O campo de estudo das mudanças de temperatura dentro de uma célula é conhecido como termogênese intracelular. É uma área nova e desafiadora: os cientistas desenvolveram sensores com os quais as mudanças de temperatura podem ser medidas, mas ninguém nunca tentou usar esses sensores para estudar condições como a doença de Alzheimer.

Liberação de calor

“A termogênese tem sido associada ao estresse celular, o que pode promover mais agregação”, disse Chyi Wei Chung, primeira autora do estudo. “Acreditamos que quando há um desequilíbrio nas células, como quando a concentração de beta-amiloide é um pouco alta demais e começa a se acumular, a temperatura celular aumenta.”

“Superaquecer uma célula é como fritar um ovo – à medida que aquece, as proteínas começam a se aglomerar e se tornar não funcionais”, disse Kaminski Schierle, que liderou a pesquisa.

Os pesquisadores usaram pequenos sensores de temperatura chamados termômetros poliméricos fluorescentes (FTPs) para estudar a ligação entre agregação e temperatura. Eles adicionaram beta-amiloide a linhagens de células humanas para iniciar o processo de agregação e usaram um produto químico chamado FCCP como controle, já que é conhecido por induzir um aumento na temperatura.

Eles descobriram que, à medida que a proteína beta-amiloide começou a formar agregados semelhantes a fios chamados fibrilas, a temperatura média das células começou a aumentar. O aumento da temperatura celular foi significativo em comparação com as células que não tiveram adição de beta-amiloide.

“À medida que as fibrilas começam a se alongar, elas liberam energia na forma de calor”, afirmou Kaminski Schierle. “A agregação de beta-amiloide requer muita energia para começar, mas uma vez que o processo de agregação começa, ele acelera e libera mais calor, permitindo que mais agregados se formem.”

Potencial terapêutico

“Uma vez que os agregados se formam, eles podem sair da célula e ser absorvidos pelas células vizinhas, infectando a proteína beta-amiloide saudável nessas células”, disse Chung. “Ninguém mostrou essa ligação entre temperatura e agregação em células vivas antes.”

Usando uma droga que inibe a agregação de beta-amiloide, os pesquisadores conseguiram identificar as fibrilas como a causa da termogênese.
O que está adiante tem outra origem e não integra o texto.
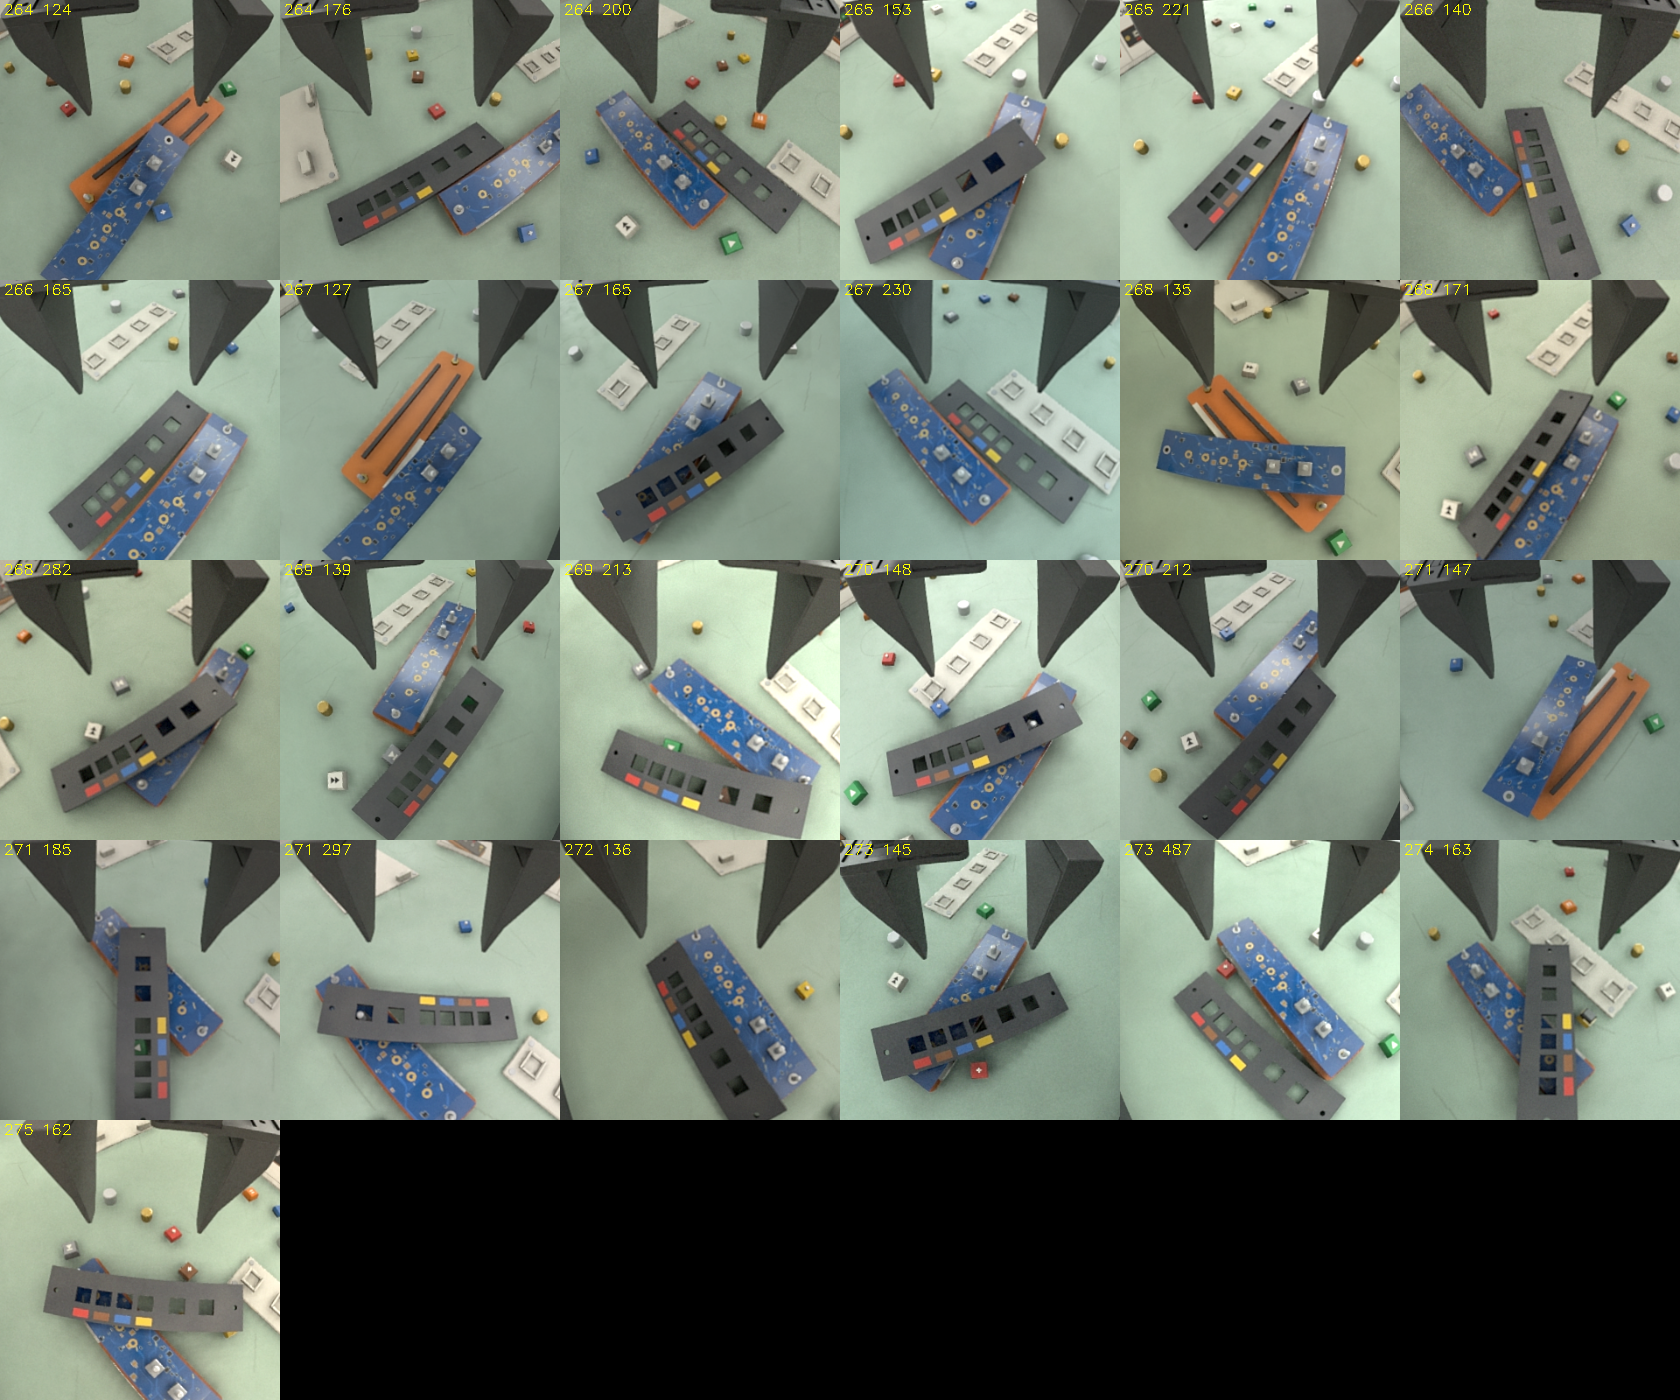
Anteriormente, não se sabia se a agregação de proteínas ou o dano potencial às mitocôndrias – as “baterias” que alimentam as células – era responsável por esse fenômeno.

Os pesquisadores também descobriram que o aumento da temperatura celular pode ser mitigado tratando-os com um inibidor de agregação, destacando seu potencial como terapêutico para a doença de Alzheimer.

Os experimentos de laboratório foram complementados por modelagem computacional descrevendo o que pode acontecer com a beta-amiloide em um ambiente intracelular e por que isso pode levar a um aumento nas temperaturas intracelulares. Os pesquisadores esperam que seu trabalho motive novos estudos incorporando diferentes parâmetros de relevância fisiológica.